Тут же он привел несколько случаев из историк человечества, когда подобное богохульство влекло за собой тягчайшие кары небесных сил.
Надо сказать, что на примеры отец Геннадий был большой мастер. Мне кажется, что если бы он узнал, например, что на прошлой неделе я ходил без увольнительной записки в кино, то, порывшись в памяти, наверняка отыскал бы какой-нибудь исторический случай, когда совершивший подобное преступление понес еще в сей жизни заслуженное божеское наказание.
Тимка шел, насвистывая дроздом. Заметив меня, он приветливо заморгал и в то же время недоверчиво посмотрел в мою сторону, как бы пытаясь определить — подходит к нему человек запросто или с какой-нибудь каверзой.
— Тимка! А мы на урок опоздаем, — сказал я. — Ей-богу, опоздаем. На урок, может быть, еще нет, а уж на молитву — обязательно.
— Не заметят?! — сказал он испуганно и в то же время вопросительно.
— Обязательно заметят. Ну что же, без обеда оставят, только и всего, — умышленно спокойно поддразнил я, зная, что Тимка беда как боится всяких выговоров и замечаний.
Тимка съежился и, прибавляя шаг, заговорил огорченно:
— А я-то тут при чем? Отец пошел церковь отпирать.

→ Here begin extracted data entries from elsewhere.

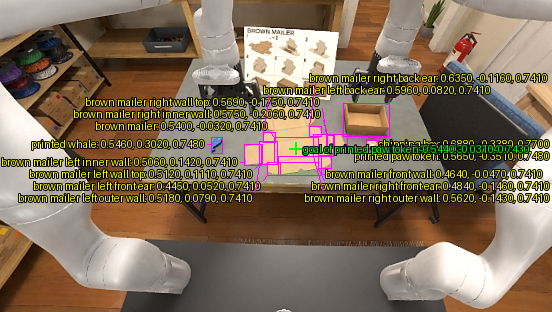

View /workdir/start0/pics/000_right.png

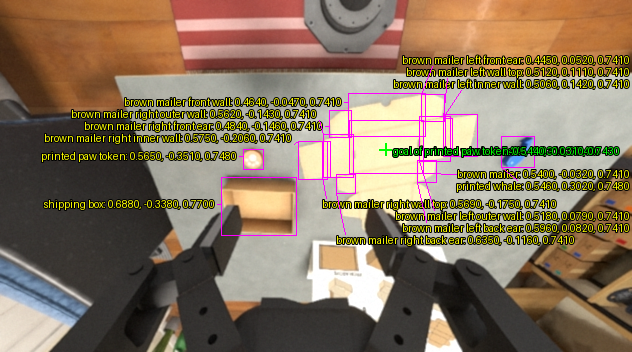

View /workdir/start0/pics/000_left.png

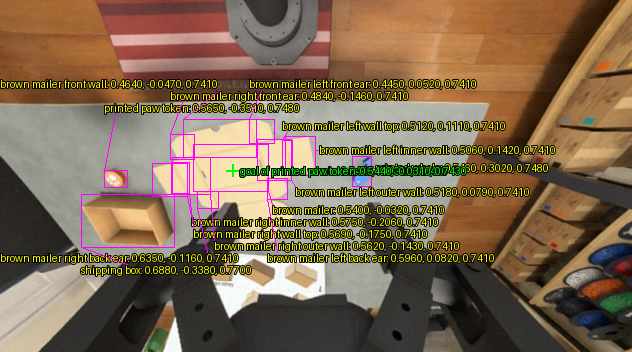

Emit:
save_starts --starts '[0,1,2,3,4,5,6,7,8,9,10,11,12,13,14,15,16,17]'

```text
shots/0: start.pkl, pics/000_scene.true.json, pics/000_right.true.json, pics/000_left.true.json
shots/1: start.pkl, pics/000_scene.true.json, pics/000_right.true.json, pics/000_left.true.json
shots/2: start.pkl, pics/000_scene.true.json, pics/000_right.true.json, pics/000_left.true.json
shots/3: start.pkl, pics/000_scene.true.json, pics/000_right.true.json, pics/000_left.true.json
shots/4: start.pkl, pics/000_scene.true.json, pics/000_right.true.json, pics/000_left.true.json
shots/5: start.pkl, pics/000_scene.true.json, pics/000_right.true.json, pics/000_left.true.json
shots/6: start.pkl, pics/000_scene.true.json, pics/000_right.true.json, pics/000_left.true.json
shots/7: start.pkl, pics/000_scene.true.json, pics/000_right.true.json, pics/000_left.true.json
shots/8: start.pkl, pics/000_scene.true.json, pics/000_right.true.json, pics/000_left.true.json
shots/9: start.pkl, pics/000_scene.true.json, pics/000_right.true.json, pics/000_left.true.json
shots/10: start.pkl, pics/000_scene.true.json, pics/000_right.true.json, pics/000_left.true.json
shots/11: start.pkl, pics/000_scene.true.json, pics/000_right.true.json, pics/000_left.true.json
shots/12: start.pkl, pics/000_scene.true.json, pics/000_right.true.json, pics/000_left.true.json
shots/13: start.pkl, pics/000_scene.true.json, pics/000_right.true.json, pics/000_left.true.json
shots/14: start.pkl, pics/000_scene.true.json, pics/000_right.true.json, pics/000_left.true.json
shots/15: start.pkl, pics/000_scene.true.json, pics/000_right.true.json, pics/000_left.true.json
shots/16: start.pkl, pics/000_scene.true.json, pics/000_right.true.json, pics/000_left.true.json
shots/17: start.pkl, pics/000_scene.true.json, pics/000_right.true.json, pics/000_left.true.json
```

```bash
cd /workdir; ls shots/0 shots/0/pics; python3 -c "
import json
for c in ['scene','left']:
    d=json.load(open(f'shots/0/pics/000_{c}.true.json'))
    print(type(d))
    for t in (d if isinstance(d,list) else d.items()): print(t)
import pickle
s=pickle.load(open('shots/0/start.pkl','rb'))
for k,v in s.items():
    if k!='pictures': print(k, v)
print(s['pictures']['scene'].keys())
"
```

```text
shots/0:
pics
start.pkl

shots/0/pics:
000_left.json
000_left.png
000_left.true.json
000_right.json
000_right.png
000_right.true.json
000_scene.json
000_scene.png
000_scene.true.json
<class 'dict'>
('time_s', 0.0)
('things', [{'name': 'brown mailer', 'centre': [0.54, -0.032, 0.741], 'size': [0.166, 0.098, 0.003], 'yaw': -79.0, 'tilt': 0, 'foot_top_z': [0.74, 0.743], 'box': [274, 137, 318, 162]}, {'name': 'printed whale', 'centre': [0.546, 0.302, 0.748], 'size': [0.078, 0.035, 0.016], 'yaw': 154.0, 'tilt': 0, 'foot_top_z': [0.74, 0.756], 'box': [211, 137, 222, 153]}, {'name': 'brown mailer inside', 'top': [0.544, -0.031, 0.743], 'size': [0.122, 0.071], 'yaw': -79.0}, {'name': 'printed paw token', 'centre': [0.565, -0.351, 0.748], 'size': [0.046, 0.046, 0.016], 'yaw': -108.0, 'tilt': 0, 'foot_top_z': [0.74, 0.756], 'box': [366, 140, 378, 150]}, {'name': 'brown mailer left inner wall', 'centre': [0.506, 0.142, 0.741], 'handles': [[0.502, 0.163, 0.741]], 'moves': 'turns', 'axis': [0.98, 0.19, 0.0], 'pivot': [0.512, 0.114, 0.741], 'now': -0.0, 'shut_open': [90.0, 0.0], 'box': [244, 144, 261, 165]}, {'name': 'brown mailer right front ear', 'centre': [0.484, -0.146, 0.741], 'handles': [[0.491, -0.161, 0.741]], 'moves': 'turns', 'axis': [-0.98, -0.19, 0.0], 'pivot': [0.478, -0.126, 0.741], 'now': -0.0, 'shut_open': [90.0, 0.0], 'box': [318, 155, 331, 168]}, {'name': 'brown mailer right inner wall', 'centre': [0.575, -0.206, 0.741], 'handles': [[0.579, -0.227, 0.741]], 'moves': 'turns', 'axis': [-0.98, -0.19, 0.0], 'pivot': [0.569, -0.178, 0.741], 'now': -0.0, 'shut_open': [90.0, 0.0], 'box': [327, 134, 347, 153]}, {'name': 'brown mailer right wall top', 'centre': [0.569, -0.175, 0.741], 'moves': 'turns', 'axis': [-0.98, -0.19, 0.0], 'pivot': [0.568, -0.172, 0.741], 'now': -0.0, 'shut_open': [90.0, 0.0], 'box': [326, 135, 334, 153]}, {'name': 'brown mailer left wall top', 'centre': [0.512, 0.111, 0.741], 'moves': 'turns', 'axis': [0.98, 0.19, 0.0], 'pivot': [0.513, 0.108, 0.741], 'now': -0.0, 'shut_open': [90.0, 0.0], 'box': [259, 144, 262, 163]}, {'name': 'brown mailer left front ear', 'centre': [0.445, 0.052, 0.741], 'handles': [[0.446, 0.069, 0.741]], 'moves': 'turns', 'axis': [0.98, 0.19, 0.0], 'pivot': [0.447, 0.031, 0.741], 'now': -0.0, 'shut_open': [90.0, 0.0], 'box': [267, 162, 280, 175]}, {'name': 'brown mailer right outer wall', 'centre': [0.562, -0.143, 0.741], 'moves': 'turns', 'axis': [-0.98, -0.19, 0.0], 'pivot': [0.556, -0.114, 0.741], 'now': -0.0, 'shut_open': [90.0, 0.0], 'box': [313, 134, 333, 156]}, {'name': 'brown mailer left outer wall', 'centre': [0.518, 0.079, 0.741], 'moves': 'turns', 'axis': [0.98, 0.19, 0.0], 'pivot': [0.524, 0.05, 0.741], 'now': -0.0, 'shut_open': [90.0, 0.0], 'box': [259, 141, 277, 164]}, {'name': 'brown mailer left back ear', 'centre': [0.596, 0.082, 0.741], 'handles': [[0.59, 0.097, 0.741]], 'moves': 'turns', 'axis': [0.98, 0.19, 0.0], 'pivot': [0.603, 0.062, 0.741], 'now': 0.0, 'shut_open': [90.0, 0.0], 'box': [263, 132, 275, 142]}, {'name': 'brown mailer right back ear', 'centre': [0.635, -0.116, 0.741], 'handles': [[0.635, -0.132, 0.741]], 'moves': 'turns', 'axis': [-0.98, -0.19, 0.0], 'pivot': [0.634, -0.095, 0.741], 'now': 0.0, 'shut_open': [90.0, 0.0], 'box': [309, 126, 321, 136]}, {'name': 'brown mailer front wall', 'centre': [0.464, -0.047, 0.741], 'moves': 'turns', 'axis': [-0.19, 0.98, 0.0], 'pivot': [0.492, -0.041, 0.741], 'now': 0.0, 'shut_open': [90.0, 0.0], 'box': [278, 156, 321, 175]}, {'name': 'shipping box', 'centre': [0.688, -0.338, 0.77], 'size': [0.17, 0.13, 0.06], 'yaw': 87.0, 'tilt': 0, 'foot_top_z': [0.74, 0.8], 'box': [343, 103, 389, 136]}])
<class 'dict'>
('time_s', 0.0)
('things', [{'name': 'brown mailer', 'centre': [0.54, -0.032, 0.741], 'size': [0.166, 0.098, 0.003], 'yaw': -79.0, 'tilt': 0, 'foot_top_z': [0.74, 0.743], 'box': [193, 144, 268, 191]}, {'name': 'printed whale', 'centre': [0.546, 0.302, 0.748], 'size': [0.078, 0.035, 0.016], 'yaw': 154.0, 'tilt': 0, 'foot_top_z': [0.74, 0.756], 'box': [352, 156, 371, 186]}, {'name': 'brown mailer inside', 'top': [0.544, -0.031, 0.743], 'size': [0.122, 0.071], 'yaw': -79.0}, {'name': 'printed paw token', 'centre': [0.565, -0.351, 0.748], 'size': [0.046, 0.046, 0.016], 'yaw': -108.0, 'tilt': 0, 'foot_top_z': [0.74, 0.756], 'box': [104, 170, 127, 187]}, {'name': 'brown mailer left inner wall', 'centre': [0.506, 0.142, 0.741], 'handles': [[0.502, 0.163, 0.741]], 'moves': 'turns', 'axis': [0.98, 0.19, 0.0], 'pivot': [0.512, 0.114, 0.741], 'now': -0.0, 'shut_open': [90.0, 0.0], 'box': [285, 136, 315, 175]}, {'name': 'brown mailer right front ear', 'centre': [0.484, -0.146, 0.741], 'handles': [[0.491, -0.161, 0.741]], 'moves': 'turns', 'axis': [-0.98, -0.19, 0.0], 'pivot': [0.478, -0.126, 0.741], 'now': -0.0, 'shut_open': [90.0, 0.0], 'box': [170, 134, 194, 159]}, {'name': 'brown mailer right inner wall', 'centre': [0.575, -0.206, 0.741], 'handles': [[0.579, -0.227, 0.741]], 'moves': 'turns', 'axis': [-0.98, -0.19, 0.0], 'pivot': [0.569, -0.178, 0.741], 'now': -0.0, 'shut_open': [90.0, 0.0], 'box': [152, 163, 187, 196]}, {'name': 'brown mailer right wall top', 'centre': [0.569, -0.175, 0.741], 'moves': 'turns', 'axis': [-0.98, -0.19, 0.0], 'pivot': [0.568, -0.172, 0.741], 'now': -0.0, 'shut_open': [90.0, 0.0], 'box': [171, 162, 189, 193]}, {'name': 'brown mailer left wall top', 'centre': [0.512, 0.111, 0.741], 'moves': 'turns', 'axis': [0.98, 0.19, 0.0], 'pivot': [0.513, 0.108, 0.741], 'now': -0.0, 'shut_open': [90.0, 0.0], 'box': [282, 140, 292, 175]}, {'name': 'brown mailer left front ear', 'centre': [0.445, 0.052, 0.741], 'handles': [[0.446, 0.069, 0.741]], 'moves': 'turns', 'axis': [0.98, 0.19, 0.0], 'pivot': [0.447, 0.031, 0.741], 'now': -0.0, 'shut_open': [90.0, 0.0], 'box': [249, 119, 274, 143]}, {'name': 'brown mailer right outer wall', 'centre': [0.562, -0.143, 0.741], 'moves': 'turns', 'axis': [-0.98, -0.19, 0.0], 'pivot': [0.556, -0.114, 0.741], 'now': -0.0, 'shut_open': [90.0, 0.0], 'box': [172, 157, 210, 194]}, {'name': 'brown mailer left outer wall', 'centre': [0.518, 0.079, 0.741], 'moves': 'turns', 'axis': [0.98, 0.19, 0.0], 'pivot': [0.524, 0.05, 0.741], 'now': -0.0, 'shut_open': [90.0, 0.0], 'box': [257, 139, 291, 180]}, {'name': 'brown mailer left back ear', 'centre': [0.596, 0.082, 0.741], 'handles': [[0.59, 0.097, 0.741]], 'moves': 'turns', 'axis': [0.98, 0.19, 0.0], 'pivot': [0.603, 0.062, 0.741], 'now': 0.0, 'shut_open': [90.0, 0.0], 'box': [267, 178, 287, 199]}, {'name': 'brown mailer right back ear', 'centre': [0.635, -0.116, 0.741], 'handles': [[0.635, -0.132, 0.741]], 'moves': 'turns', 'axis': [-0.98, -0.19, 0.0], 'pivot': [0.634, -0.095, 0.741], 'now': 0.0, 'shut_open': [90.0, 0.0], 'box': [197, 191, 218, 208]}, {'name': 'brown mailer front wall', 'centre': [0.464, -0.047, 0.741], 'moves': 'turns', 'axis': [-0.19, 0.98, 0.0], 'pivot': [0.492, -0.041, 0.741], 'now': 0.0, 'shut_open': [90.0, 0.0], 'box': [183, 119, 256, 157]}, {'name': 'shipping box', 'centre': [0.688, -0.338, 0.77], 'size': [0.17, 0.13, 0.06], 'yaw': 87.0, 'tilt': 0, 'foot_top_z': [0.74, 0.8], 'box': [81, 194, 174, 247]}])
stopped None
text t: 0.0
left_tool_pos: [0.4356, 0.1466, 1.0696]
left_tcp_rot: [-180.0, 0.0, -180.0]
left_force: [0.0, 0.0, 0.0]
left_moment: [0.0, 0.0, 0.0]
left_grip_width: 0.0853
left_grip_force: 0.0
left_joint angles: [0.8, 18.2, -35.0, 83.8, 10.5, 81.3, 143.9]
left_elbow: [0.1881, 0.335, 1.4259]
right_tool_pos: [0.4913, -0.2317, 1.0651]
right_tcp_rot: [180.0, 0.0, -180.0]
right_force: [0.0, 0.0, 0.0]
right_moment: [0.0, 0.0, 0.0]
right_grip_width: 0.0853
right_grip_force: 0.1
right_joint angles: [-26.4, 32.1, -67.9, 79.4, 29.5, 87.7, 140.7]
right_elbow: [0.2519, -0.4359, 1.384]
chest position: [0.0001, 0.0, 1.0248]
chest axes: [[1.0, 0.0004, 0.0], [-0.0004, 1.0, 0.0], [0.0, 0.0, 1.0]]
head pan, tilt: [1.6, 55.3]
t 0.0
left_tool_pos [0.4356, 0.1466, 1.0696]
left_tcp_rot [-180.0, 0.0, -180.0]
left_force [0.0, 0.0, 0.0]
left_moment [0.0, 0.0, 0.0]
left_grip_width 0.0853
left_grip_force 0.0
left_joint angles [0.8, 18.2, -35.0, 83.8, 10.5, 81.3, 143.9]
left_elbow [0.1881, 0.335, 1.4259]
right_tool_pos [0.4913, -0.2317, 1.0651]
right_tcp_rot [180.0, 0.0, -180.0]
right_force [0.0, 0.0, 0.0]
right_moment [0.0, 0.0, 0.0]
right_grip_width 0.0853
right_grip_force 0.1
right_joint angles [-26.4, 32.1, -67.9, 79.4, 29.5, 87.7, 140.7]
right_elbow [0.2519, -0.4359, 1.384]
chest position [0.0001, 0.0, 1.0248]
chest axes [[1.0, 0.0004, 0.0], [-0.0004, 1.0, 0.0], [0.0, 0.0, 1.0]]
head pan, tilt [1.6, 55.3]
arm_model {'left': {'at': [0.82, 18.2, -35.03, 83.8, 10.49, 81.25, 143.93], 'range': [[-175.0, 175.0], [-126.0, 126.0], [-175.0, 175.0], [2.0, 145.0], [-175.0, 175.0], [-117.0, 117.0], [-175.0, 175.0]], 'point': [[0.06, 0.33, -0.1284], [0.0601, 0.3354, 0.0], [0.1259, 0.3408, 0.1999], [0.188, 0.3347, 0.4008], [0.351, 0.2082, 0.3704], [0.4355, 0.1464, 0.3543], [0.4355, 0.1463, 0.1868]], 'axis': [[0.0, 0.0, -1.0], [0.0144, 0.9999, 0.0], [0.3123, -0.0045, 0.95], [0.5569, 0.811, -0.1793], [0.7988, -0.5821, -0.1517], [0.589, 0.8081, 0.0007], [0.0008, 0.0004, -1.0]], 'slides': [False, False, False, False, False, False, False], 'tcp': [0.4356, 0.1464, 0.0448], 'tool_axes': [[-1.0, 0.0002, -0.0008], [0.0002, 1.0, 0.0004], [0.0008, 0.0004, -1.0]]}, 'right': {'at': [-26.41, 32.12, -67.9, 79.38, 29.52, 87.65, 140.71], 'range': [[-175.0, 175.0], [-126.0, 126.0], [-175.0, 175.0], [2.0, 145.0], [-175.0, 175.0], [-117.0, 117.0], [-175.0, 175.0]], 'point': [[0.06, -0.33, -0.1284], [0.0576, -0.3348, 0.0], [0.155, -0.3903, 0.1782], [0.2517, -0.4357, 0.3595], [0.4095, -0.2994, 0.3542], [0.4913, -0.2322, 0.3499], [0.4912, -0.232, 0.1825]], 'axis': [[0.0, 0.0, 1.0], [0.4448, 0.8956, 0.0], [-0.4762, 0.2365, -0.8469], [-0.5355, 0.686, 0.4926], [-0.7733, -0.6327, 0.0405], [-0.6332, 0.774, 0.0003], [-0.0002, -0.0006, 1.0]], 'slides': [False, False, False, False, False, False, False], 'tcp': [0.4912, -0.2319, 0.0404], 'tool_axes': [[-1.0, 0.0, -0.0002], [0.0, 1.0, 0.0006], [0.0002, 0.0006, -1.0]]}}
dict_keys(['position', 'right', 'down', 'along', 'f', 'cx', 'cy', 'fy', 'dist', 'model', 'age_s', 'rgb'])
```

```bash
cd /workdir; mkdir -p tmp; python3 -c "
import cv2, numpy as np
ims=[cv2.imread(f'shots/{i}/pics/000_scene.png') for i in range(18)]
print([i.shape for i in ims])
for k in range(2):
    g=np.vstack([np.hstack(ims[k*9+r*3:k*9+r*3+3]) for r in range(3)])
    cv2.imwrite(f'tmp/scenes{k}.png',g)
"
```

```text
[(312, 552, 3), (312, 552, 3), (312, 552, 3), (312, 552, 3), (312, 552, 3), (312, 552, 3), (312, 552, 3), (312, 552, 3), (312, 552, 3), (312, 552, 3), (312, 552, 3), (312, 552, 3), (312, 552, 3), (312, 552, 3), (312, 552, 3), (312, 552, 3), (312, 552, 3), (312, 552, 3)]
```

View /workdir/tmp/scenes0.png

Меня дома на минутку оставил, а сам — вон сколько. И всё из-за молебна. По Вальке Спагине мать приезжала служить.
— Как по Вальке Спагине! — разинул я рот. — Что ты!.. Разве он помер?
— Да не за упокой молебен, а об отыскании.
— О каком еще отыскании? — с дрожью в голосе переспросил я. — Что ты мелешь, Тимка? Я вот тебя тресну… Я, Тимка, не был вчера в школе, у меня вчера температура…
— Пинь-пинь… тарарах… тиу… — засвистел Тимка синицей и, обрадовавшись, что я еще ничего не знаю, подпрыгнул на одной ноге. — А ведь верно, ты вчера не был. Ух, брат, а что вчера было-то, что было!..
— Да что же было-то?
— А вот что. Сидим мы вчера… Первый урок у нас французский. Ведьма глаголы на «этр» задавала… Ле верб: аллэ, арривэ, антрэ, рестэ, томбэ… Вызвала к доске Раевского. Только стал он писать «рестэ, томбэ», как вдруг отворяется дверь и входит инспектор (Тимка зажмурился), директор (Тимка посмотрел на меня многозначительно) и классный наставник. Когда мы сели, директор и говорит нам: «Господа, у нас случилось несчастье: ученик вашего класса Спагин убежал из дому. Оставил записку, что убежал на германский фронт. Я не думаю, господа, чтобы он это сделал без ведома товарищей. Многие из вас знали, конечно, об этом побеге заранее, однако не потрудились сообщить мне. Я, господа…» — и начал, и начал, полчаса говорил.
У меня сперло дыхание. Так вот оно что! Такое происшествие, такая поражающая новость, а я просидел дома, будто по болезни, и ничего не знаю. И никто — ни Яшка Цуккерштейн, ни Федька Башмаков — не зашел ко мне после уроков рассказать. Тоже товарищи!.. Когда Федьке нужны были пробки от пугача— так он ко мне… А тут — на-ка!.. Тут половина школы на фронт убежит, а я себе, как идиот, сиди!
Я бурей ворвался в училище, на бегу сбросил шинель и, удачно увильнув от надзирателя, смешался с толпой ребят, выходивших из общего зала, где читалась молитва.
В следующие дни только и было толков, что о геройском побеге Вальки Спагина.